Oops, what about comments and formatting :-?

Well, there's a command line switch that in essence says "don't throw the comments away". As far as formatting is concerned, the obfuscator remarkably includes a source code formatter. Just run it a second time as a formatter. Voila, renamed-code with pretty format.

Caveats:

  • the formatter cannot handle some badly-placed preprocessor conditionals; most C++ code doesn't have this, and what there is of it can be usually changed with a one line edit.
  • the obfuscator does not distinguish scopes. Given I -> J, it will rename all I instances to J.
  • the obfuscator won't detect stupid renamings. If you rename I -> J, and rename K -> J, if that renaming damages your program the obfuscator won't tell you. (That renaming may work; depends on your code and where I and K are used). This is easily avoided: don't produce a map with the same renamed-to name anywhere. THis means you should not rename identifiers which appear in system include files; you can rename identifiers that appear in your applications include files.

If there was enough interest, minor changes on our part could preserve formatting and comments directly.

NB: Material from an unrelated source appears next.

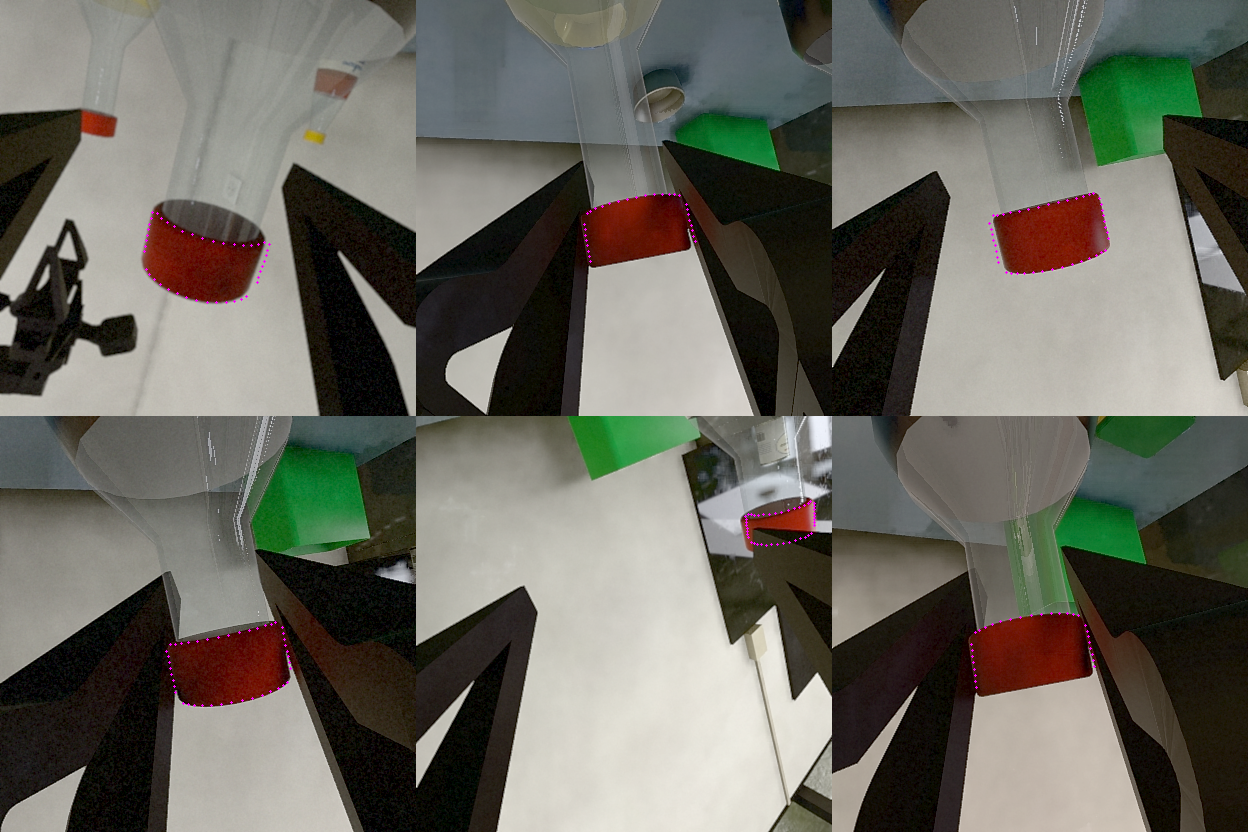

The nice thing about this klunky process is you can experiment with getting the set of renames right; you only need to keep the final "obfuscated/formatted" result. You can of course rename sets of things in groups by running this process one per stages. Highly recommend recompiles after each cycle :-}

You can use this process to rename one identifier at a time, but I think a regular editor would serve your pretty well for this.

If OP just wanted the list of names, he could obviously stop after the first obfuscation pass and run away with the identifier map.

No, it isn't a regexp-replace-string hack; it uses a full C++11 lexer so it is not confused by contents of string literals or comments. The formatter part actually uses a full C++(11) parser.